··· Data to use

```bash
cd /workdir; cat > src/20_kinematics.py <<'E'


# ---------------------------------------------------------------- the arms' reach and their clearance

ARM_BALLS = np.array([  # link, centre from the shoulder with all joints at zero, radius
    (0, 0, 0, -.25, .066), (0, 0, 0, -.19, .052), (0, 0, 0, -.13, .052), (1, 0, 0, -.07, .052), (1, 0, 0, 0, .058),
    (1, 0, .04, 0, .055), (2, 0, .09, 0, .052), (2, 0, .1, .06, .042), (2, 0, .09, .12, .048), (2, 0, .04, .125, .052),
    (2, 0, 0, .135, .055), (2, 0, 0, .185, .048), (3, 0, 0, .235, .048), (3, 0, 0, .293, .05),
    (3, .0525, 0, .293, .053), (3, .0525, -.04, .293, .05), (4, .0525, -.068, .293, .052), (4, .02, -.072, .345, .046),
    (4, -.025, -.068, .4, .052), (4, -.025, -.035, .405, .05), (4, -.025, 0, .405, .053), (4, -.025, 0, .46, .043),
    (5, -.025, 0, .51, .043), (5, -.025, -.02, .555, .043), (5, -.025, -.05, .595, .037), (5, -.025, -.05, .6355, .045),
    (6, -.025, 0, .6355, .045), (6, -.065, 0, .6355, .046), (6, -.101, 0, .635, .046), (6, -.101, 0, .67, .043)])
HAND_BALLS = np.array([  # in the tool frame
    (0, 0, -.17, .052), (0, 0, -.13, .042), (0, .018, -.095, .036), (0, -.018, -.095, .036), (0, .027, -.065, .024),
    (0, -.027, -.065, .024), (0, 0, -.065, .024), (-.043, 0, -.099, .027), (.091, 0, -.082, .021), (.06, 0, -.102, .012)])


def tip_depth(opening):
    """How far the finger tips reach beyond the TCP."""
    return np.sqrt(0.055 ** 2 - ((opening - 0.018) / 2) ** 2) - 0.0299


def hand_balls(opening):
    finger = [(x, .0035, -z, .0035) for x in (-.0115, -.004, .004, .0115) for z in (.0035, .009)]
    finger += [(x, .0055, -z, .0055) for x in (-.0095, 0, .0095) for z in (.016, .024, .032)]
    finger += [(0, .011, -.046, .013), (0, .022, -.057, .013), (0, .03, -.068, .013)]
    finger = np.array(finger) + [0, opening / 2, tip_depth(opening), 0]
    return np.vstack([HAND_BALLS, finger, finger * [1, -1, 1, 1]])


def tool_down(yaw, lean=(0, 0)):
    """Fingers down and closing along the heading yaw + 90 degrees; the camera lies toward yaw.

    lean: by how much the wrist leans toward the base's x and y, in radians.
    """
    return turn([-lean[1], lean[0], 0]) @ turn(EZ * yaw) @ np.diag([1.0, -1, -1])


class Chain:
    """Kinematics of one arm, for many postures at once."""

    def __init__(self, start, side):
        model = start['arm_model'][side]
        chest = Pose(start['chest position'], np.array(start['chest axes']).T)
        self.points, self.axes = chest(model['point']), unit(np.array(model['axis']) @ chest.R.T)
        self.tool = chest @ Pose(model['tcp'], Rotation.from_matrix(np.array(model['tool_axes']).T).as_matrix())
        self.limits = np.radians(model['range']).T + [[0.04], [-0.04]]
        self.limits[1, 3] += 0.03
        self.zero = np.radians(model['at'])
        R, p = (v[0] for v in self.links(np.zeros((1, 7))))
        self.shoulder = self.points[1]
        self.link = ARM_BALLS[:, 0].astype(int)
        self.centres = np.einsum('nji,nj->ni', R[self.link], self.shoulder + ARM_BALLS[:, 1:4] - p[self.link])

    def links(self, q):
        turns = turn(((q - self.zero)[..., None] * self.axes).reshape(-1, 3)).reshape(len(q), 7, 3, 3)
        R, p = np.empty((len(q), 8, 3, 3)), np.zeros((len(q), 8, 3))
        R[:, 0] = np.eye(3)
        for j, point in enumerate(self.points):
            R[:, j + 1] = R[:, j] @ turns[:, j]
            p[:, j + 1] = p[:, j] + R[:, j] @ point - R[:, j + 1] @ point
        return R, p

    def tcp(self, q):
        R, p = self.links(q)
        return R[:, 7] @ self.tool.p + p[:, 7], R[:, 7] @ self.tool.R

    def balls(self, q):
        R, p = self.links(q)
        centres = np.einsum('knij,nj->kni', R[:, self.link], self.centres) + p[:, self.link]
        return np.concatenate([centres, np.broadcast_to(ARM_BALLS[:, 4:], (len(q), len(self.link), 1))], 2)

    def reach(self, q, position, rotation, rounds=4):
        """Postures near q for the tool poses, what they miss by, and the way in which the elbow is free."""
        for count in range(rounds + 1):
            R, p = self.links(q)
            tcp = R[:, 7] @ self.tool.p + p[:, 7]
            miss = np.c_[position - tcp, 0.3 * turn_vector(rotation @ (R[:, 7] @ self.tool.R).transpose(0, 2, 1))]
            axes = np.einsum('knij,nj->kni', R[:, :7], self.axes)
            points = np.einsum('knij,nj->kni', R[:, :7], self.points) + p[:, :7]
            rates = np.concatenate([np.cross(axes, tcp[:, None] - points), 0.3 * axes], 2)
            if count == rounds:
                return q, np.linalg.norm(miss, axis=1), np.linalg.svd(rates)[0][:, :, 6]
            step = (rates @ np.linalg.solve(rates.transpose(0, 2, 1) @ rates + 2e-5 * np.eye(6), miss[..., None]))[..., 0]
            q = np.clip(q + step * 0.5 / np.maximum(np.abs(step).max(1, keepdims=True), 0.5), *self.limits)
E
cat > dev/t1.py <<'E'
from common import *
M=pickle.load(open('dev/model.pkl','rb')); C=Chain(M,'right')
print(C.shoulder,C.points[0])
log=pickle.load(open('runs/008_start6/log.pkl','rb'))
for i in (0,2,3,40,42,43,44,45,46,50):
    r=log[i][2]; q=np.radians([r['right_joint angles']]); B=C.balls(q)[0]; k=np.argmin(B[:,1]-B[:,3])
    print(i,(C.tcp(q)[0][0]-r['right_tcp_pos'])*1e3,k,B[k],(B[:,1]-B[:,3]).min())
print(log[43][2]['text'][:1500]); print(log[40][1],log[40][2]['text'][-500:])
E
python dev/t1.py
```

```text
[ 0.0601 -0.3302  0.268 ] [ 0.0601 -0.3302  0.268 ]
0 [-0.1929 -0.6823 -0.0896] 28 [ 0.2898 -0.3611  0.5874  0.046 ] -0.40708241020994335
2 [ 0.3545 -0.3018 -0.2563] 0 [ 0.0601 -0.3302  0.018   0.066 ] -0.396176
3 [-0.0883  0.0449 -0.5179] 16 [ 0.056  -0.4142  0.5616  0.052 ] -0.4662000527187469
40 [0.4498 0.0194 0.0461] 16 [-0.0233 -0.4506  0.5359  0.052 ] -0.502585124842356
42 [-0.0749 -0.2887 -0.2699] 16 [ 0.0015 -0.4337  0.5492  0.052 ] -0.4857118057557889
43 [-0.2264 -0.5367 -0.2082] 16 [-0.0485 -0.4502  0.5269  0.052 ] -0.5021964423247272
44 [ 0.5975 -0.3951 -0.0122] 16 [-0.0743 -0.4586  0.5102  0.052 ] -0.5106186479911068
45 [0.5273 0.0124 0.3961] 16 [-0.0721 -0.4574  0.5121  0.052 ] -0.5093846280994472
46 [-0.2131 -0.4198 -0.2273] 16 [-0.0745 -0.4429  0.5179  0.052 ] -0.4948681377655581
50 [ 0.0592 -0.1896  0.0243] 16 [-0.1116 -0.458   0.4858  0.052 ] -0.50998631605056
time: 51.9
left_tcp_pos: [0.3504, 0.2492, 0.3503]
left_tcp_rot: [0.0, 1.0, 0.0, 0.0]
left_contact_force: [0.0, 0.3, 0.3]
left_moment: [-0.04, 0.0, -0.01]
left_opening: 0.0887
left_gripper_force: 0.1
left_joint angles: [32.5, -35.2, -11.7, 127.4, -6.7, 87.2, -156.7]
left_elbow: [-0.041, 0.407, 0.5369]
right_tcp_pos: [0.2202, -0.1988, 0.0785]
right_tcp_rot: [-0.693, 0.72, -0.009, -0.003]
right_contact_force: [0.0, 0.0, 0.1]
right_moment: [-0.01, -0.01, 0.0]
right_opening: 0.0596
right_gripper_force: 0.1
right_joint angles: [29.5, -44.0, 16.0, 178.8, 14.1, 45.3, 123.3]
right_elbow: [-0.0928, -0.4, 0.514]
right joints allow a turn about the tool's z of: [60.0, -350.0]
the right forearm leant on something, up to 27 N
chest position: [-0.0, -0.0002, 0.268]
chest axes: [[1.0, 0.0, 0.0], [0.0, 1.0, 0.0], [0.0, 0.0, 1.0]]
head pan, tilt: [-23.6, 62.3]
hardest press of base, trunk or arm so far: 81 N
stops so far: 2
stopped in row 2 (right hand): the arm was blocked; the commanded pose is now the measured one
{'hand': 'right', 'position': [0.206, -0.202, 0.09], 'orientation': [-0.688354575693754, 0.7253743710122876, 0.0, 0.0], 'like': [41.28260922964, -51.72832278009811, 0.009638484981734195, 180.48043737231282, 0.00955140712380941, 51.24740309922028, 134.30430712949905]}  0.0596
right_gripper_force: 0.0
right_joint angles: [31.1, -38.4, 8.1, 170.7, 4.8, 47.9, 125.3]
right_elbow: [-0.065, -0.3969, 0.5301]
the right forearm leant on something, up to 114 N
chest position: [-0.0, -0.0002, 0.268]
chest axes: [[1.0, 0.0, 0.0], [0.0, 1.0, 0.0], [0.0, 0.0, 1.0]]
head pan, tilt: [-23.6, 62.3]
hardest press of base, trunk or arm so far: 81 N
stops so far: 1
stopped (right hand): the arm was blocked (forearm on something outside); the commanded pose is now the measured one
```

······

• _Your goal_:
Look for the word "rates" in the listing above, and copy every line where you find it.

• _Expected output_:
            rates = np.concatenate([np.cross(axes, tcp[:, None] - points), 0.3 * axes], 2)
                return q, np.linalg.norm(miss, axis=1), np.linalg.svd(rates)[0][:, :, 6]
            step = (rates @ np.linalg.solve(rates.transpose(0, 2, 1) @ rates + 2e-5 * np.eye(6), miss[..., None]))[..., 0]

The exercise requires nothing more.